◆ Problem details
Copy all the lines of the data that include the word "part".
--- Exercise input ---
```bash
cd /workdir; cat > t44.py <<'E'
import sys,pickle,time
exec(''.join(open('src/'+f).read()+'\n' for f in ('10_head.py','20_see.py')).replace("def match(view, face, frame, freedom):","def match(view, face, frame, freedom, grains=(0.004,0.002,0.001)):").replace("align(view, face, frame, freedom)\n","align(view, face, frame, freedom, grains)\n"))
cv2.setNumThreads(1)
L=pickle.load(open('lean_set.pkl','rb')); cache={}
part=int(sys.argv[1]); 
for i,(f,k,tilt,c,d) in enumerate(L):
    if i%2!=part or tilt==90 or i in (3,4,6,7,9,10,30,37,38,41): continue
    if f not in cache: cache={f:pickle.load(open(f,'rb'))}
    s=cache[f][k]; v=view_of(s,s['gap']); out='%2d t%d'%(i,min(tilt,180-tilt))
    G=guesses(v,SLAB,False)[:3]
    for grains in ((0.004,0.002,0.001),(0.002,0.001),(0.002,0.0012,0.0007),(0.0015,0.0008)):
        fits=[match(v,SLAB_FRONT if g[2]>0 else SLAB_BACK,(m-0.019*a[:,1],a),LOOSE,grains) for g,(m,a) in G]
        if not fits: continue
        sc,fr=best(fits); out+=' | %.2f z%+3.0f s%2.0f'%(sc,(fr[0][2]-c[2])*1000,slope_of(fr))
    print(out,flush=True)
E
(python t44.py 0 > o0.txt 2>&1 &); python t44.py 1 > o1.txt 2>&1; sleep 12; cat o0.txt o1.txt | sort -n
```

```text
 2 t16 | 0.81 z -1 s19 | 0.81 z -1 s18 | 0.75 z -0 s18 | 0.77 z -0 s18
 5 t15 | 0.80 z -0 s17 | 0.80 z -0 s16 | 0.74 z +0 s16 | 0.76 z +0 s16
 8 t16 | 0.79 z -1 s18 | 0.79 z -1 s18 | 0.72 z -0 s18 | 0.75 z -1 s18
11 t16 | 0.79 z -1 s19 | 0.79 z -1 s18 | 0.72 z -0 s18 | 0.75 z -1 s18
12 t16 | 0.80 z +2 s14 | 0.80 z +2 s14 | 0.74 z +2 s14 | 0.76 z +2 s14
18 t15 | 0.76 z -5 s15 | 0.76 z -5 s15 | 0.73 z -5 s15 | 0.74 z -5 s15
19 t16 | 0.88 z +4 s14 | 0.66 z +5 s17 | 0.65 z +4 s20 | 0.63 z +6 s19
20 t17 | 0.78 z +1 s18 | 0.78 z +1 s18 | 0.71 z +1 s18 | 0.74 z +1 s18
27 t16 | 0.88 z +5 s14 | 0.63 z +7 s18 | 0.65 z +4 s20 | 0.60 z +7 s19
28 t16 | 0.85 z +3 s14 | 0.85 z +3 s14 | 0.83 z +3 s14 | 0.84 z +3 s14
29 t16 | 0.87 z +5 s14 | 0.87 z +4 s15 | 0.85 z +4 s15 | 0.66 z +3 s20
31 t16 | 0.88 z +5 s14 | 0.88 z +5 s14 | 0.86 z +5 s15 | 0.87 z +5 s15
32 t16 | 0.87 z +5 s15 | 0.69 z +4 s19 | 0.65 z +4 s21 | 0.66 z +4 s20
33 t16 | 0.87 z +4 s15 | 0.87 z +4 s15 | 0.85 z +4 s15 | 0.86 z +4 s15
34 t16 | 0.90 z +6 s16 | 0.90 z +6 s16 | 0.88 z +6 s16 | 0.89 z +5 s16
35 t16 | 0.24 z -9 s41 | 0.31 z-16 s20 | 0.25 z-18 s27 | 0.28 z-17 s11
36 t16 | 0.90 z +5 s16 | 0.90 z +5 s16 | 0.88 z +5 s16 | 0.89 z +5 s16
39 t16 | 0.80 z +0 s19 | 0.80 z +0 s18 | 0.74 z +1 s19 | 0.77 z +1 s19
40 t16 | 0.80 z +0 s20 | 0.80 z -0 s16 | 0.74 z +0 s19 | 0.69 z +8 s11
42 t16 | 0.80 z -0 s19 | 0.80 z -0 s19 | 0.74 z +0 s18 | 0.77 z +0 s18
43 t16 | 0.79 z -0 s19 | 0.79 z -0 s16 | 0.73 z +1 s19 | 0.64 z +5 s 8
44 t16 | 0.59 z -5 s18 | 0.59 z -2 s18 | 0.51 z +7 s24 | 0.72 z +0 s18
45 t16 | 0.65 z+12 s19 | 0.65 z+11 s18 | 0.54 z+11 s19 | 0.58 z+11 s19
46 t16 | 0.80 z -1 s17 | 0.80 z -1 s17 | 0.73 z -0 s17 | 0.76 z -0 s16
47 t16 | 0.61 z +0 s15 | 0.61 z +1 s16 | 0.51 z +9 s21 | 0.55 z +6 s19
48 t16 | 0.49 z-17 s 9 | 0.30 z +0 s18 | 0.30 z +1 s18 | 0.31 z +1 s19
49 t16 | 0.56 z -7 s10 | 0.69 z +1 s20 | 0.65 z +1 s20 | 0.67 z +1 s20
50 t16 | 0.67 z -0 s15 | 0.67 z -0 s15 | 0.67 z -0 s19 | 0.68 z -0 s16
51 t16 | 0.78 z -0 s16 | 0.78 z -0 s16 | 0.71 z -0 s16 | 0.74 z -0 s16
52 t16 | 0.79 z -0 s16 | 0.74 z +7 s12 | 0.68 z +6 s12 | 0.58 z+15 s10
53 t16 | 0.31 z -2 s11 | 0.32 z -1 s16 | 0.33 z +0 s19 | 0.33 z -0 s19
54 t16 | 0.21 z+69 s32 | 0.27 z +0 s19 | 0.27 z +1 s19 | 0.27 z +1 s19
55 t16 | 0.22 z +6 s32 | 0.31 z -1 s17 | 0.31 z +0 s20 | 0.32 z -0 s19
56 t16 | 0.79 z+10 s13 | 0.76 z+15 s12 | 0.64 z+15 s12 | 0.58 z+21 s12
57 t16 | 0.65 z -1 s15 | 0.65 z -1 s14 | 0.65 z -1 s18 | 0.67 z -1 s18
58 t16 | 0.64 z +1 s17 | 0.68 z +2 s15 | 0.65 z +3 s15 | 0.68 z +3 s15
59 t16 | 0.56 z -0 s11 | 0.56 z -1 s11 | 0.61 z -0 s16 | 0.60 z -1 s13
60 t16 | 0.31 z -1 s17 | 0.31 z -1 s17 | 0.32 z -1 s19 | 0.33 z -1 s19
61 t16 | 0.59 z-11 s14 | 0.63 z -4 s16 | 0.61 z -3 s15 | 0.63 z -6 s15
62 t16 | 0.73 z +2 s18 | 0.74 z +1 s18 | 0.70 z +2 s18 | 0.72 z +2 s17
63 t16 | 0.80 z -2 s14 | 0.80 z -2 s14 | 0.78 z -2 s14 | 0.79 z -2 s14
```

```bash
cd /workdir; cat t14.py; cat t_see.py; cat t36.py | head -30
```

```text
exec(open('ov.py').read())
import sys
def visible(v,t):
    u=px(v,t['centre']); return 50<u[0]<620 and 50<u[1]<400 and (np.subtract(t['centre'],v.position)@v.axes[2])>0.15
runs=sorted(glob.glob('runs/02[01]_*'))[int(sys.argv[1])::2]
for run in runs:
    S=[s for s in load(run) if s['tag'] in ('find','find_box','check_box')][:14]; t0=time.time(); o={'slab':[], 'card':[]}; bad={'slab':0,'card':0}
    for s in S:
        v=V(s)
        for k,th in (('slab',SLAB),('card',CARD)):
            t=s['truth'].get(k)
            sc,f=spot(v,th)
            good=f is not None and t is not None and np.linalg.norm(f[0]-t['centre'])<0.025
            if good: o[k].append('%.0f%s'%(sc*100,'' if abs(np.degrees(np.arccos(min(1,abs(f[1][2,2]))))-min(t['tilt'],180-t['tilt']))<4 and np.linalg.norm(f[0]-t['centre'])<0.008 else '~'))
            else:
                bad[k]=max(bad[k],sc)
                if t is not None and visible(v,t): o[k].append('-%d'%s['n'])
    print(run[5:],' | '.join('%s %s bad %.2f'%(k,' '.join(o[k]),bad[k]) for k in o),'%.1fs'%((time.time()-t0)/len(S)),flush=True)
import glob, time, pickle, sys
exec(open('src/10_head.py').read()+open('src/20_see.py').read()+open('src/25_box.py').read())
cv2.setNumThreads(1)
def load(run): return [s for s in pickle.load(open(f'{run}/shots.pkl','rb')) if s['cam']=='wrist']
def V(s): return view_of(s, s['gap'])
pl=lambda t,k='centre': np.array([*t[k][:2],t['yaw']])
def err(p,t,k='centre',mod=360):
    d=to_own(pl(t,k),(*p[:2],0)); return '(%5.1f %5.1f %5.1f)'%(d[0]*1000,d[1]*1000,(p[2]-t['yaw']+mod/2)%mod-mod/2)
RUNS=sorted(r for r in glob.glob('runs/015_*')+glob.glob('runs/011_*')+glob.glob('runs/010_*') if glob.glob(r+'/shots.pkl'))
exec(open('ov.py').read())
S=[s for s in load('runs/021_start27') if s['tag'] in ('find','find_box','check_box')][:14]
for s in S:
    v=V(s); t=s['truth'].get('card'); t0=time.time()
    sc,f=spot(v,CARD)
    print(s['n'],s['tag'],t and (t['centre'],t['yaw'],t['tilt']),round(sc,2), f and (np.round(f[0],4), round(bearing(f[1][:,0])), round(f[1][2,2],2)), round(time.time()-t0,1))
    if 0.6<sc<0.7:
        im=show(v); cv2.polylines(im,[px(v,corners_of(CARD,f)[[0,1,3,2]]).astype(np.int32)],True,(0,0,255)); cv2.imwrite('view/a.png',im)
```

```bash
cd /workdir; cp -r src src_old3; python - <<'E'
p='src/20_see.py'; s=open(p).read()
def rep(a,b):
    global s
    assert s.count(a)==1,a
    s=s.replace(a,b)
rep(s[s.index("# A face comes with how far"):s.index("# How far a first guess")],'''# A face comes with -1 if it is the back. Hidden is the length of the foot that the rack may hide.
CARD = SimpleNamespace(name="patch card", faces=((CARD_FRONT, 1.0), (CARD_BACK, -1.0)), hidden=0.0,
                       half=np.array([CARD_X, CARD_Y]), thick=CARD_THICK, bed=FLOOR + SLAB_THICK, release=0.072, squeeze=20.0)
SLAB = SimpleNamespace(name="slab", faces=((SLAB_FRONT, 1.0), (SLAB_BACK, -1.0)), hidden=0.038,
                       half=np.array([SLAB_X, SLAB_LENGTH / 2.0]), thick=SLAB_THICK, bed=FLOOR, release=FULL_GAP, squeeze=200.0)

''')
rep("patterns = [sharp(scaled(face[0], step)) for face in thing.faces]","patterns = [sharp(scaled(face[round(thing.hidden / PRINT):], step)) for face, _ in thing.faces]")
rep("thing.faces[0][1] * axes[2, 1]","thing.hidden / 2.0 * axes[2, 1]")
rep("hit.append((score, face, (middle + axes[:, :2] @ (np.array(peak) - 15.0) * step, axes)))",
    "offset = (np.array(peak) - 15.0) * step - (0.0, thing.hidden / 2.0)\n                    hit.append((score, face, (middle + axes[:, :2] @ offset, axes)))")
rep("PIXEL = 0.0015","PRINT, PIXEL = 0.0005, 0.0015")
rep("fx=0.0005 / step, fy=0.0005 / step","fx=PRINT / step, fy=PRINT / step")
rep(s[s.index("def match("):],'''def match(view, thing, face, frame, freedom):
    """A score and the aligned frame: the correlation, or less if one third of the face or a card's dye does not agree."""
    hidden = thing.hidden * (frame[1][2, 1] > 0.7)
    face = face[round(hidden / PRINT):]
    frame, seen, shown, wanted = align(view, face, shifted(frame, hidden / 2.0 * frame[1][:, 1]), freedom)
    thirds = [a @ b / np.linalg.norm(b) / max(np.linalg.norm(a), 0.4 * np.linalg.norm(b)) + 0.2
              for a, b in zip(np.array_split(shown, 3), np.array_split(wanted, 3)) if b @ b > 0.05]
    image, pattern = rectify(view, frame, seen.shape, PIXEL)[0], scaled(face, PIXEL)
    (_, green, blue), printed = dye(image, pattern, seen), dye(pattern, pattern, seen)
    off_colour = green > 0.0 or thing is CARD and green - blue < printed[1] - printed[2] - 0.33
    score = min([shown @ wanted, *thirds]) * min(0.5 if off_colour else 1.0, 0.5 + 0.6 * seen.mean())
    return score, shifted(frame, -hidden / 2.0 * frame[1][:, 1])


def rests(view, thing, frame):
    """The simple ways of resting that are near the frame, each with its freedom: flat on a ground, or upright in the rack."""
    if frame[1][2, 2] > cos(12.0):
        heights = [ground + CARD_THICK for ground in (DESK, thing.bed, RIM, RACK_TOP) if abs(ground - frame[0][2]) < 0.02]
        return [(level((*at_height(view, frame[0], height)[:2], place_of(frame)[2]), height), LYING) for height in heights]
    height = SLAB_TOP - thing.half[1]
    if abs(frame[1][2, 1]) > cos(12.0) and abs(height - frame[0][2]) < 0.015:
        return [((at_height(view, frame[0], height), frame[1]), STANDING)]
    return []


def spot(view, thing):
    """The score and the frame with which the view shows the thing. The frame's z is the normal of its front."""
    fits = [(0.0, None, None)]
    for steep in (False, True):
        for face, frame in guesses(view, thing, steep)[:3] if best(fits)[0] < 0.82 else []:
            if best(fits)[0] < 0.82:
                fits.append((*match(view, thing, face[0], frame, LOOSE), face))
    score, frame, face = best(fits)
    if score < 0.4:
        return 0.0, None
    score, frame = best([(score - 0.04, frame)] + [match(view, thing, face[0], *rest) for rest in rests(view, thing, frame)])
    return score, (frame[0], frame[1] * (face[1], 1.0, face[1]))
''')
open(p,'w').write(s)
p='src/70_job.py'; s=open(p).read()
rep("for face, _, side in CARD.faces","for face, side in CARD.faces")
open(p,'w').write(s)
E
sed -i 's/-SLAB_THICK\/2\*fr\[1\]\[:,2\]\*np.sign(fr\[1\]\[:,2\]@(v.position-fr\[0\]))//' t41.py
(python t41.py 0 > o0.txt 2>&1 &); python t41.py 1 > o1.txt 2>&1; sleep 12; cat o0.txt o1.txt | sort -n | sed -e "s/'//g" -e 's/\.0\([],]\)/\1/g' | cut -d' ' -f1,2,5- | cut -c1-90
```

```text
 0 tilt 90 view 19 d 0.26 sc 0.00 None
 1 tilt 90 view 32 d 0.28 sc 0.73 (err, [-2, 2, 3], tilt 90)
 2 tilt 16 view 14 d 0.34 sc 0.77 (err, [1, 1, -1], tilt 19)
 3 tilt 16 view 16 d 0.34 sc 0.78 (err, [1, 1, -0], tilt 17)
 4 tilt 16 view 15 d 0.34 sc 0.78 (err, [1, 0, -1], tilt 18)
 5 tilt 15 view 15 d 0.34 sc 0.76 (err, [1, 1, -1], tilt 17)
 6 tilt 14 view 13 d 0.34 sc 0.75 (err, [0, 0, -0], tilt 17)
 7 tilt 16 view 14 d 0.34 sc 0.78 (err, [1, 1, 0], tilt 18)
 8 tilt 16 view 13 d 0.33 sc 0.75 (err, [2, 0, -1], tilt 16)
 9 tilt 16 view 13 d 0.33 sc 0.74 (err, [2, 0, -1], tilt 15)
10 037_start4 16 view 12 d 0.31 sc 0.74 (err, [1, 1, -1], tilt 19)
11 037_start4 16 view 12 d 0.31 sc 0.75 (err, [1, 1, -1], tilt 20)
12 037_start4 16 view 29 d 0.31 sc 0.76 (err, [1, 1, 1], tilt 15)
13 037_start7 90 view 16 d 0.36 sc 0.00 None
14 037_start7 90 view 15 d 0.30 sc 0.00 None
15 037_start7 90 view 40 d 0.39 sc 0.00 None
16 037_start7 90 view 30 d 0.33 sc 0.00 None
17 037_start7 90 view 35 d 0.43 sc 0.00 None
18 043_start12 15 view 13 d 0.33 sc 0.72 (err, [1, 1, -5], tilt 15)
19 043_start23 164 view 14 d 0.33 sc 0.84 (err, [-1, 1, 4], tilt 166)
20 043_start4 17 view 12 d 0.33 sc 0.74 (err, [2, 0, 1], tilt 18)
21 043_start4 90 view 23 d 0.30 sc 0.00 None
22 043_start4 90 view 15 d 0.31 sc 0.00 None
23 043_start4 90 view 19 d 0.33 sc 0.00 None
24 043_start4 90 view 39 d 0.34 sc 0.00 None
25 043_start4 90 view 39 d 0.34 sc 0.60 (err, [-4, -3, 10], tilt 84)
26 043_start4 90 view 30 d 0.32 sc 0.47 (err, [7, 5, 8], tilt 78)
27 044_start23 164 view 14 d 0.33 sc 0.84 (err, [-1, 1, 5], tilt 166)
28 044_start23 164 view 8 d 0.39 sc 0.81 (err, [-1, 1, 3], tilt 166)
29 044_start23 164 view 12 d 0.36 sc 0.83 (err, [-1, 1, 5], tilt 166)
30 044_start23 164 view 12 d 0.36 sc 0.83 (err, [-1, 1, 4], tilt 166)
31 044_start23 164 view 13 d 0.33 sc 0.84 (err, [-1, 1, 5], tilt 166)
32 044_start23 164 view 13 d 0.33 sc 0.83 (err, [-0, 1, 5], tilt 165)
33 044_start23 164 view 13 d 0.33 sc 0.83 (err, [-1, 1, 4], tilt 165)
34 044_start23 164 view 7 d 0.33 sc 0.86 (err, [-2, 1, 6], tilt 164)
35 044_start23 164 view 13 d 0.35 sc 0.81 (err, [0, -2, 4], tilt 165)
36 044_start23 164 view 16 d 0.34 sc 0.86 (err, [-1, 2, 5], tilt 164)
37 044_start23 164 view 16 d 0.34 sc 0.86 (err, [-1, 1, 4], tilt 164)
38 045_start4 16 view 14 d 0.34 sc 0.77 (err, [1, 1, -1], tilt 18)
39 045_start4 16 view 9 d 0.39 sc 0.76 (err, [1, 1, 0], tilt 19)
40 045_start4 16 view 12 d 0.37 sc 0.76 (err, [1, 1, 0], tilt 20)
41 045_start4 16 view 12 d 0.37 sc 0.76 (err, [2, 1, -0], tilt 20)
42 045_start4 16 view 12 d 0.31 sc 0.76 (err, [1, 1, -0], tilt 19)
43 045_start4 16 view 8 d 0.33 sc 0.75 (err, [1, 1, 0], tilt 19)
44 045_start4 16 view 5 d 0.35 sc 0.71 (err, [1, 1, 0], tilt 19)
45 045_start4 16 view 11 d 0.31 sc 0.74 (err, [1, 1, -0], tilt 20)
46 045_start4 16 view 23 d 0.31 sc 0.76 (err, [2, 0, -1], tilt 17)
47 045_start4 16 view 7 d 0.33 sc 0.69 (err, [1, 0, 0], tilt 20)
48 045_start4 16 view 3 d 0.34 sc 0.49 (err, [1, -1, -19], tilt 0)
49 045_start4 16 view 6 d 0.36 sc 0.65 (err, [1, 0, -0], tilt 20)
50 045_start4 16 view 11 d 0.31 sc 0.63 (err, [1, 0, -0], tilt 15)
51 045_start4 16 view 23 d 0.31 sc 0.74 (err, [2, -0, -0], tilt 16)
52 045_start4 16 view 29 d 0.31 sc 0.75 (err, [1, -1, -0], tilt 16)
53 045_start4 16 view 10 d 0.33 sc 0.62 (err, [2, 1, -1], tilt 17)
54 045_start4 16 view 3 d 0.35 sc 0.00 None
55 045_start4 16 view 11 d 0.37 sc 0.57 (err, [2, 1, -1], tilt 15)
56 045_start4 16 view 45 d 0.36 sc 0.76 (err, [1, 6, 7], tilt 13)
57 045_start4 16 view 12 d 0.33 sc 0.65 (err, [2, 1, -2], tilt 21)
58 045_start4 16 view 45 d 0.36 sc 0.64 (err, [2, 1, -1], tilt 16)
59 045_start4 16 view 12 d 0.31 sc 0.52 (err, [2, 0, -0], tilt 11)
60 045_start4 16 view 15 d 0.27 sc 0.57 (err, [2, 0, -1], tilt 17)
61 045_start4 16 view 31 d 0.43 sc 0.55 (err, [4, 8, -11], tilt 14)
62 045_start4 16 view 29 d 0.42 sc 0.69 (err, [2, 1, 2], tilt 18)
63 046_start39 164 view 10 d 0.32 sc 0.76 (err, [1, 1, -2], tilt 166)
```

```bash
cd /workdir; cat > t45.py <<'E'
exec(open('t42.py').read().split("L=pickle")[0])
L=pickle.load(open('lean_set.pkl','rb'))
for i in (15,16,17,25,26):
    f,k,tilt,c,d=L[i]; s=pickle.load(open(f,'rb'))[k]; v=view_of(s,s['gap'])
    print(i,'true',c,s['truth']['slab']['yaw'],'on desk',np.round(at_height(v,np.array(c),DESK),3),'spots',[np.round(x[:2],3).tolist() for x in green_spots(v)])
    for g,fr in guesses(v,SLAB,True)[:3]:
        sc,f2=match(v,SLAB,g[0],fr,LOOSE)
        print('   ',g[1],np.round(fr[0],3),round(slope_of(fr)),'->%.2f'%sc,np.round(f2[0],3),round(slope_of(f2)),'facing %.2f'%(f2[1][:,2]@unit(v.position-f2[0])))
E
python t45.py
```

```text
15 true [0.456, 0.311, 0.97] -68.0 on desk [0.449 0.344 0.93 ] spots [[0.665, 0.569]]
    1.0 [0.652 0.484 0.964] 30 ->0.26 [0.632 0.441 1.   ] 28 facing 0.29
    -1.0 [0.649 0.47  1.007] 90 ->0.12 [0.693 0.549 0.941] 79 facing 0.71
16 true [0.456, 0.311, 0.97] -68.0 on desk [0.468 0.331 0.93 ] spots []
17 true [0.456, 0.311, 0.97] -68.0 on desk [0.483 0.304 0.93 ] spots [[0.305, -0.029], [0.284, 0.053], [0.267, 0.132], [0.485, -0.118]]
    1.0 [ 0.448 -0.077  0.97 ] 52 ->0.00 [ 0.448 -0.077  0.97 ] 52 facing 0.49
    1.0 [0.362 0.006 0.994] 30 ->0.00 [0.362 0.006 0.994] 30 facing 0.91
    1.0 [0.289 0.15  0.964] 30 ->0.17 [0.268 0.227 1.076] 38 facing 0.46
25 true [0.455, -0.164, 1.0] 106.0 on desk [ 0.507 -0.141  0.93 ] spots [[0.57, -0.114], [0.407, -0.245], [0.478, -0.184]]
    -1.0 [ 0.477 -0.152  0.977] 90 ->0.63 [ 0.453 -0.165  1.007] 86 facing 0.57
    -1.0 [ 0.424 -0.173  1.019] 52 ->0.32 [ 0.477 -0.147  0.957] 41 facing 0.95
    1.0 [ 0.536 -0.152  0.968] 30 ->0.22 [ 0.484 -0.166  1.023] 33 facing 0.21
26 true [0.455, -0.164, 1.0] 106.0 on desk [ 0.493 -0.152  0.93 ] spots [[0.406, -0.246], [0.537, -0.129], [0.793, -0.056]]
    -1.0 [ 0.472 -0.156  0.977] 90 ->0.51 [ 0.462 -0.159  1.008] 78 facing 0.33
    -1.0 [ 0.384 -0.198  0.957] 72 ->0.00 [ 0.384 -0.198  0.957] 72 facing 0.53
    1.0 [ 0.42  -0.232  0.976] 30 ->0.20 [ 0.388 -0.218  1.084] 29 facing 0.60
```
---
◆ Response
part=int(sys.argv[1]); 
    if i%2!=part or tilt==90 or i in (3,4,6,7,9,10,30,37,38,41): continue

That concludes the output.